Shupe shows off a photo of Wolf, a friendly-looking, spectacled man sitting on a sofa with his wife and two sons, the grandsons Shupe has never met.

"Nice looking guy, huh?" Shupe said.

Wolf was given up for adoption after an 18-year-old Shupe and his then-girlfriend, 16, "got stupid and decided to make a baby," Shupe said. Not long after he went to Vietnam. When he came back from his one-year stint as a Ninth Division infantryman, his flame was set to marry another.

Shupe said he is considered 40 percent disabled following an accidental "friendly fire" explosion of a propellant used to launch mortar shells on the Mekong Delta.

Shupe came home to find a domestic atmosphere of misdirected rage at Vietnam veterans. He took off for Germany, where he landed a job doing ramp service for TWA, then became a load master for the airline.

He shows a faded snapshot of a pretty brunette sitting in a wicker chair.

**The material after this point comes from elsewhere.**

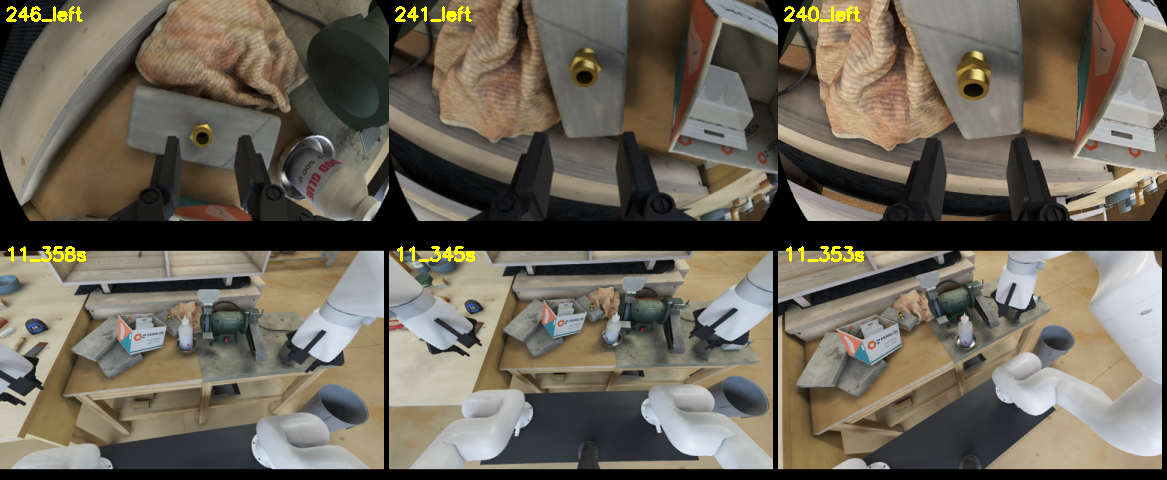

"That’s Angelika. She’s why I stayed so long in Germany," Shupe said. "Behind her there is my boots and my backpack. That’s all I had when I got there."

Shupe traveled the world while he worked for the airline, and in 1978 came back to Hermosa, where he began working for Mickey’s patriarch Mike Mance.

"I had gone there when I was a kid, since I was big enough to put my 25 cents on the table to get some chocolate milk and a roll," he said.

"The Mance family kind of embraced me," he said. "I’m sort of adopted myself. Angelika’s family took me in, and then the Mance family did too."

Shupe has discovered various similarities with his son. Both speak German and have traveled extensively. In an odd coincidence, Wolf and his wife named their older son Frederick, unaware that Shupe’s middle name is Fredrick, just one letter’s difference from that of his grandson.

Wolf, an attorney who advises corporations on international trade regulations and defends white collar clients in trouble with grand juries and government agencies, works for the firm of Bryan Cave LLP. The firm which maintains offices in places like London, Riyadh, Abu Dhabi, Hong Kong and Shanghai.

Shupe shows off newspaper and newsletter articles about his son’s work as assistant special counsel to the U.S. House ethics committee, which investigated then-speaker Newt Gingrich for allegedly violating congressional ethics rules.

The probe, in which Wolf served as the number two attorney, resulted in a $300,000 penalty and the first-ever reprimand of a sitting house speaker.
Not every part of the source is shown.